Vision Foundation Models in Agriculture: Toward Domain-Specific Adaptation for Weed Herbicide Trials Assessment
This work addresses the need for scalable and automated analysis in herbicide trials for agricultural researchers and practitioners, though it is incremental as it adapts existing methods to a specific domain.
The paper tackled the problem of accurately identifying plant species and assessing herbicide-induced damage in agricultural field trials by adapting a general-purpose vision foundation model to this domain, resulting in significant performance improvements such as F1 score increases from 0.91 to 0.94 for species identification and from 0.26 to 0.33 for damage classification, with even greater gains under unseen conditions.

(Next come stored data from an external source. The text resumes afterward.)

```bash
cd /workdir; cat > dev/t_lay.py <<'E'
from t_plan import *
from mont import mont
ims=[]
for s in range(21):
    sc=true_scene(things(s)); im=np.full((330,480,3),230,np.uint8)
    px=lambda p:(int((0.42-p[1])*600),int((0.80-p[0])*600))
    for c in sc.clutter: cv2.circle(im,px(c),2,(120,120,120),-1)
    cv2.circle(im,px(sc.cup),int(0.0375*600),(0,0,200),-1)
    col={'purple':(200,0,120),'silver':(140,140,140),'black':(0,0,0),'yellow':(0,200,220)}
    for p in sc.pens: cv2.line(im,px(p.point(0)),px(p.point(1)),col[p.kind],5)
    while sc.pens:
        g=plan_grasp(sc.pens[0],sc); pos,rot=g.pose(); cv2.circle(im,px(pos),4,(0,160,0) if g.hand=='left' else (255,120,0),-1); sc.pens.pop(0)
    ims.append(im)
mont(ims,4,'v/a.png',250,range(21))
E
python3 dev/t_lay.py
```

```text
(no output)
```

Herbicide field trials require accurate identification of plant species and assessment of herbicide-induced damage across diverse environments. While general-purpose vision foundation models have shown promising results in complex visual domains, their performance can be limited in agriculture, where fine-grained distinctions between species and damage types are critical. In this work, we adapt a general-purpose vision foundation model to herbicide trial characterization. Trained using a self-supervised learning approach on a large, curated agricultural dataset, the model learns rich and transferable representations optimized for herbicide trials images. Our domain-specific model significantly outperforms the best general-purpose foundation model in both species identification (F1 score improvement from 0.91 to 0.94) and damage classification (from 0.26 to 0.33). Under unseen conditions (new locations and other time), it achieves even greater gains (species identification from 0.56 to 0.66; damage classification from 0.17 to 0.27). In domain-shift scenarios, such as drone imagery, it maintains strong performance (species classification from 0.49 to 0.60). Additionally, we show that domain-specific pretraining enhances segmentation accuracy, particularly in low-annotation regimes. An annotation-efficiency analysis reveals that, under unseen conditions, the domain-specific model achieves 5.4% higher F1 score than the general-purpose model, while using 80% fewer labeled samples. These results demonstrate the generalization capabilities of domain-specific foundation models and their potential to significantly reduce manual annotation efforts, offering a scalable and automated solution for herbicide trial analysis.